Palabras clave: hMPV, RT-PCR, crisis asmática bronquial severa

ABSTRACT
Human Metapneumovirus (hMPV) associated to severe bronchial asthmatic crisis. Human Metapneumovirus (hMPV) is a recently reported agent of acute infection in the respiratory tract. It has been found in children as well as in young adults and elders. The clinical manifestations produced by hMPV are indistinguishable from those by common respiratory virus, and can evolve from asymptomatic infection into severe pneumonia. On the other hand, some authors have described cases of bronchial asthma exacerbation associated with hMPV infection. In this work we report a case of a child who presented a severe bronchial asthmatic crisis with a suspected viral associated infection. Immunofluorescence tests yielded negative results for sincitial respiratory virus, adenovirus, a-b influenza virus and parainfluenza 1, 2, 3, virus. In an attempt to detect the presence of hMPV, a RT-PCR was carried out to amplify sequences from both N and F genes. Using this approach, a positive result for hMPV was obtained. To our knowledge, this is the first description of a case of asthma exacerbation associated to hMPV in our region. In addition, these results are similar to previous reports where it was hypothesized that, like RSV, hMPV can trigger a respiratory chronic disease as asthma.
Key words: hMPV, RT-PCR, severe bronchial asthmatic crisis

El metapneumovirus humano (hMPV) se ha descrito recientemente como un nuevo agente causal de infección aguda del tracto respiratorio (IRA), tras su hallazgo en niños, jóvenes, adultos y ancianos.
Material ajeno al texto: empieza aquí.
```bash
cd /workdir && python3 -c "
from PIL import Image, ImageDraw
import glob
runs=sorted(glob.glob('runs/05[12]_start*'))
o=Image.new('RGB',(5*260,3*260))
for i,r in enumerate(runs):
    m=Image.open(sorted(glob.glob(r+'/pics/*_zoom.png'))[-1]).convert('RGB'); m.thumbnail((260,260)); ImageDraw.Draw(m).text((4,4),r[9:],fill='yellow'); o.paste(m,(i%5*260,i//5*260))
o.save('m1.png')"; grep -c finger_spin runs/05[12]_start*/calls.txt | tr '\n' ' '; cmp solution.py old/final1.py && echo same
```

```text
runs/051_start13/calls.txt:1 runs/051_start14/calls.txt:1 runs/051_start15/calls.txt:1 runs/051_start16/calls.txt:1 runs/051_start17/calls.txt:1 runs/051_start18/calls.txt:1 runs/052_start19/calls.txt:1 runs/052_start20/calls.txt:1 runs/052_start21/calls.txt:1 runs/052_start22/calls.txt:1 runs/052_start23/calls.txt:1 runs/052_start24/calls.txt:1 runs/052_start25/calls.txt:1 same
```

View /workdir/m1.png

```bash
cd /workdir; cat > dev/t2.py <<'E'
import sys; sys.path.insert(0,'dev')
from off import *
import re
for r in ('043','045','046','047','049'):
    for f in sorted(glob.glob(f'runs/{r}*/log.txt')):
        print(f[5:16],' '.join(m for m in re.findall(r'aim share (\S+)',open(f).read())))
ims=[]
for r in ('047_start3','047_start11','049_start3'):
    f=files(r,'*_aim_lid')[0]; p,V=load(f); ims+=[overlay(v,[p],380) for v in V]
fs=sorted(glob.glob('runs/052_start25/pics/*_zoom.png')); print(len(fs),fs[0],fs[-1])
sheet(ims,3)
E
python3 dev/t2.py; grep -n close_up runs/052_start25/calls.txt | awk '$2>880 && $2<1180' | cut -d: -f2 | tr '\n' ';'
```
En Holanda un grupo de investigadores (11) reveló la presencia del virus en niños con infección respiratoria, en los que estudios destinados a detectar otros virus respiratorios fueron negativos. Análisis serológicos retrospectivos revelaron que niños menores de 5 años de edad han sido infectados por este virus, que ha estado circulando durante más de 43 años en algunas poblaciones (11).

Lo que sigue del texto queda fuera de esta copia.